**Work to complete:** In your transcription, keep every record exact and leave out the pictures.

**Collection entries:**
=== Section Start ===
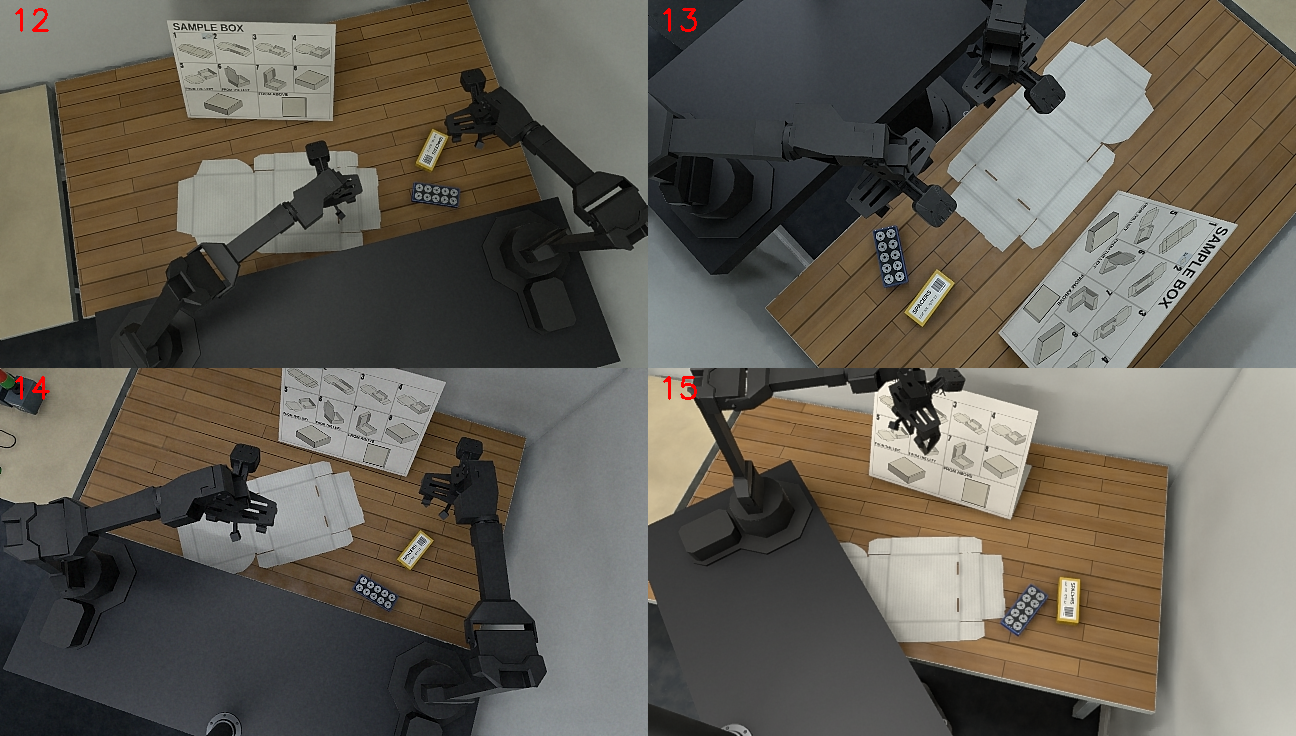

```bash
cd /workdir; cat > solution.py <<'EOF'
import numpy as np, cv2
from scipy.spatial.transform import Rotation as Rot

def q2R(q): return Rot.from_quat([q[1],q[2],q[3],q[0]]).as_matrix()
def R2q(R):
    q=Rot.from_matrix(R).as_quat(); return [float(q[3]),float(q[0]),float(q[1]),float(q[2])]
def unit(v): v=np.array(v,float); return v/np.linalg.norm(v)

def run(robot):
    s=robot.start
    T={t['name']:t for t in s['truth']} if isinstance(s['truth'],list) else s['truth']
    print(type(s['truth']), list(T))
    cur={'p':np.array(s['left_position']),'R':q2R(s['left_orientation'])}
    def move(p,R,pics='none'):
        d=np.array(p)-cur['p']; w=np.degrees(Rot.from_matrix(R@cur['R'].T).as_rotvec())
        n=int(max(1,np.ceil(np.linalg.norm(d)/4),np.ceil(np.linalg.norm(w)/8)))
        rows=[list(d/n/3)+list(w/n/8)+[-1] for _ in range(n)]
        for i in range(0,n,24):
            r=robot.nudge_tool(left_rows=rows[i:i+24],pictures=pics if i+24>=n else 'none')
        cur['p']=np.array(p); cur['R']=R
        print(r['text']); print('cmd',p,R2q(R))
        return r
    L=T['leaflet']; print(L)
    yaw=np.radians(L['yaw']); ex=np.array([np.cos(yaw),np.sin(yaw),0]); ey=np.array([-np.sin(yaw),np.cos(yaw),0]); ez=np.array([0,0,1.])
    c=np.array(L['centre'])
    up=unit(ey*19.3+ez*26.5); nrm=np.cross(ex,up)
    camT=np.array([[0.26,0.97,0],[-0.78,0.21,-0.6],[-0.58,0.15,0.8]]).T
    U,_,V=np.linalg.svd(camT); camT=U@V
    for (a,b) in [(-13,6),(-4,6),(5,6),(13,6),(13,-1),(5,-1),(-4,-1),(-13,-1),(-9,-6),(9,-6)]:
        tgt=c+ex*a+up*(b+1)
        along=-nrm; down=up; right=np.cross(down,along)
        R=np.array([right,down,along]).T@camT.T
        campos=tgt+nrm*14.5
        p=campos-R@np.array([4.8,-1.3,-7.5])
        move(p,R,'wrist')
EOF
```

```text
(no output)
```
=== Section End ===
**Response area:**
```bash
cd /workdir; cat > solution.py <<'EOF'
import numpy as np, cv2
from scipy.spatial.transform import Rotation as Rot

def q2R(q): return Rot.from_quat([q[1],q[2],q[3],q[0]]).as_matrix()
def R2q(R):
    q=Rot.from_matrix(R).as_quat(); return [float(q[3]),float(q[0]),float(q[1]),float(q[2])]
def unit(v): v=np.array(v,float); return v/np.linalg.norm(v)

def run(robot):
    s=robot.start
    T={t['name']:t for t in s['truth']} if isinstance(s['truth'],list) else s['truth']
    print(type(s['truth']), list(T))
    cur={'p':np.array(s['left_position']),'R':q2R(s['left_orientation'])}
    def move(p,R,pics='none'):
        d=np.array(p)-cur['p']; w=np.degrees(Rot.from_matrix(R@cur['R'].T).as_rotvec())
        n=int(max(1,np.ceil(np.linalg.norm(d)/4),np.ceil(np.linalg.norm(w)/8)))
        rows=[list(d/n/3)+list(w/n/8)+[-1] for _ in range(n)]
        for i in range(0,n,24):
            r=robot.nudge_tool(left_rows=rows[i:i+24],pictures=pics if i+24>=n else 'none')
        cur['p']=np.array(p); cur['R']=R
        print(r['text']); print('cmd',p,R2q(R))
        return r
    L=T['leaflet']; print(L)
    yaw=np.radians(L['yaw']); ex=np.array([np.cos(yaw),np.sin(yaw),0]); ey=np.array([-np.sin(yaw),np.cos(yaw),0]); ez=np.array([0,0,1.])
    c=np.array(L['centre'])
    up=unit(ey*19.3+ez*26.5); nrm=np.cross(ex,up)
    camT=np.array([[0.26,0.97,0],[-0.78,0.21,-0.6],[-0.58,0.15,0.8]]).T
    U,_,V=np.linalg.svd(camT); camT=U@V
    for (a,b) in [(-13,6),(-4,6),(5,6),(13,6),(13,-1),(5,-1),(-4,-1),(-13,-1),(-9,-6),(9,-6)]:
        tgt=c+ex*a+up*(b+1)
        along=-nrm; down=up; right=np.cross(down,along)
        R=np.array([right,down,along]).T@camT.T
        campos=tgt+nrm*14.5
        p=campos-R@np.array([4.8,-1.3,-7.5])
        move(p,R,'wrist')
EOF
```

```text
(no output)
```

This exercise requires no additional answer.